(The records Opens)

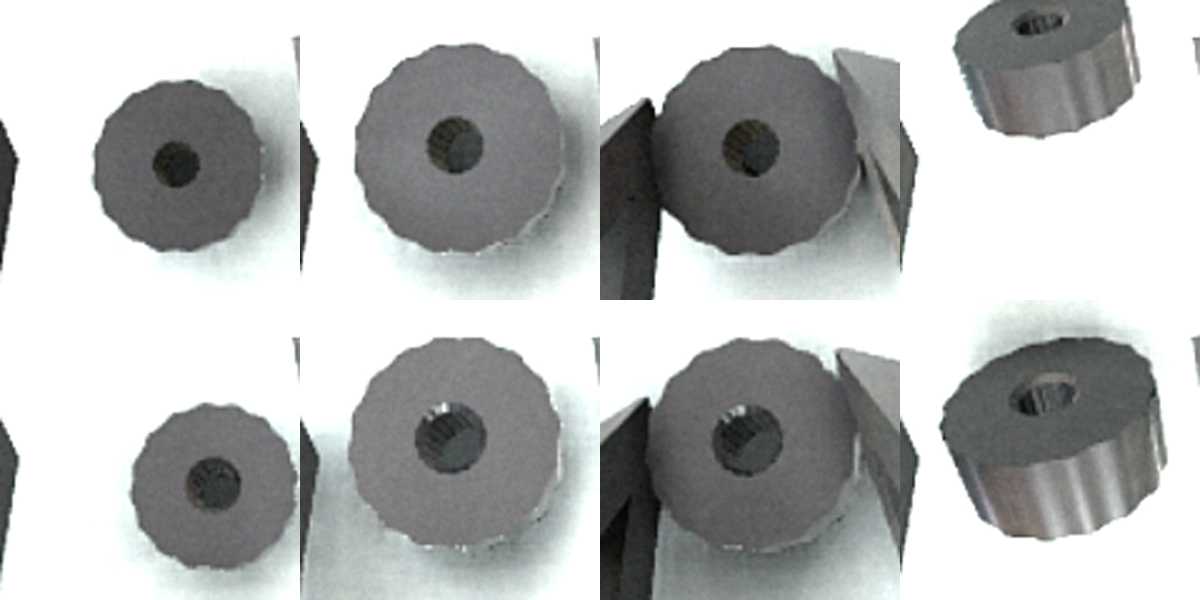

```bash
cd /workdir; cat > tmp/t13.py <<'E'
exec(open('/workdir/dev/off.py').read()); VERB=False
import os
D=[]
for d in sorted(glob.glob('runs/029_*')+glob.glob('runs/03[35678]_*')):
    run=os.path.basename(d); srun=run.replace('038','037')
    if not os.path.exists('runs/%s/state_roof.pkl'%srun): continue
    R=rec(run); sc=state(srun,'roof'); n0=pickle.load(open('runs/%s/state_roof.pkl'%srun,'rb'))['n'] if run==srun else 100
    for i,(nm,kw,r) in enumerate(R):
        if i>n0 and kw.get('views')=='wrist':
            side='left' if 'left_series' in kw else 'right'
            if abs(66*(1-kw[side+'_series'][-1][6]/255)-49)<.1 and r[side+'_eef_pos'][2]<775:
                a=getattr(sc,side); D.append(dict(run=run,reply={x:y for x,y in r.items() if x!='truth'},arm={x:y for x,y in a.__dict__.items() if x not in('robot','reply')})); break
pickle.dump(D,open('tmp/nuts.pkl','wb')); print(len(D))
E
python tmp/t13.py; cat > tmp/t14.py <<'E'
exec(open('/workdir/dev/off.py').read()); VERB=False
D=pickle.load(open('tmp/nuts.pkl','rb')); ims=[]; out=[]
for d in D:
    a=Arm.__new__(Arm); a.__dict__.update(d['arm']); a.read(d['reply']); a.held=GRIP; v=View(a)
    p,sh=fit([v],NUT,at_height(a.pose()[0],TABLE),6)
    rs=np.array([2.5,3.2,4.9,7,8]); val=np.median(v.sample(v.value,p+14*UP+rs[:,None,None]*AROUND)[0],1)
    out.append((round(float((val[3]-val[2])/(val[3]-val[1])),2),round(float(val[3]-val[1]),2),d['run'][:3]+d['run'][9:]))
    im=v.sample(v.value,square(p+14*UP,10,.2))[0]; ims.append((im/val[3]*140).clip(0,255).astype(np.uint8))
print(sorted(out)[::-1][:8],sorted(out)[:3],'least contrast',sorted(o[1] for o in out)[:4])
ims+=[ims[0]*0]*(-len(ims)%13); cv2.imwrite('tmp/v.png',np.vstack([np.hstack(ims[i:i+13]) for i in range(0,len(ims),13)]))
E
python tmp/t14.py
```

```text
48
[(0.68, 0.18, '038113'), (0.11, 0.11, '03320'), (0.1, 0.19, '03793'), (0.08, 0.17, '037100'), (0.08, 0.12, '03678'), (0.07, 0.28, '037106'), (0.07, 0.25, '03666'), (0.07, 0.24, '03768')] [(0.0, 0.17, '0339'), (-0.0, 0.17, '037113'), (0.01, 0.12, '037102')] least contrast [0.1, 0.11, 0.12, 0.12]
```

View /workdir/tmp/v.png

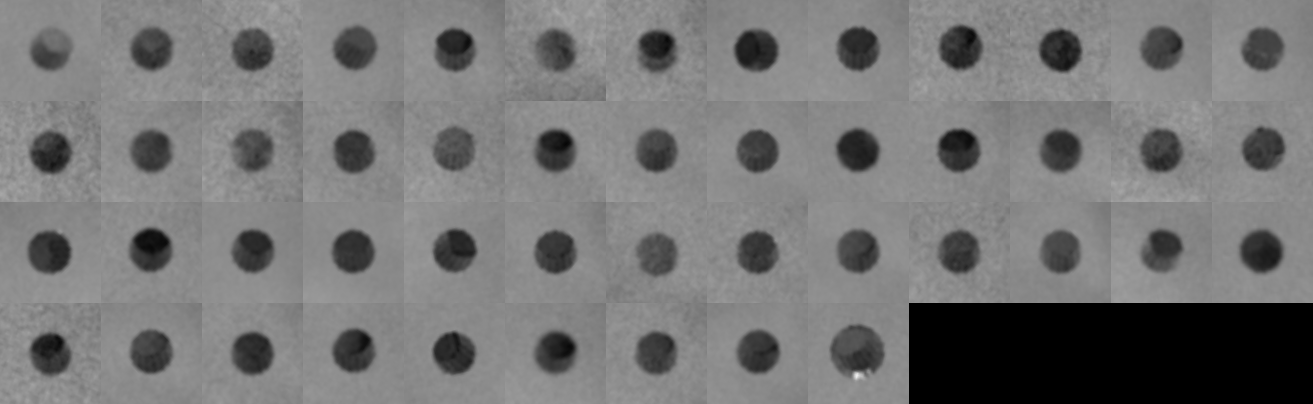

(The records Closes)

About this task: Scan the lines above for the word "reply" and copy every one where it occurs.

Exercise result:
                a=getattr(sc,side); D.append(dict(run=run,reply={x:y for x,y in r.items() if x!='truth'},arm={x:y for x,y in a.__dict__.items() if x not in('robot','reply')})); break
    a=Arm.__new__(Arm); a.__dict__.update(d['arm']); a.read(d['reply']); a.held=GRIP; v=View(a)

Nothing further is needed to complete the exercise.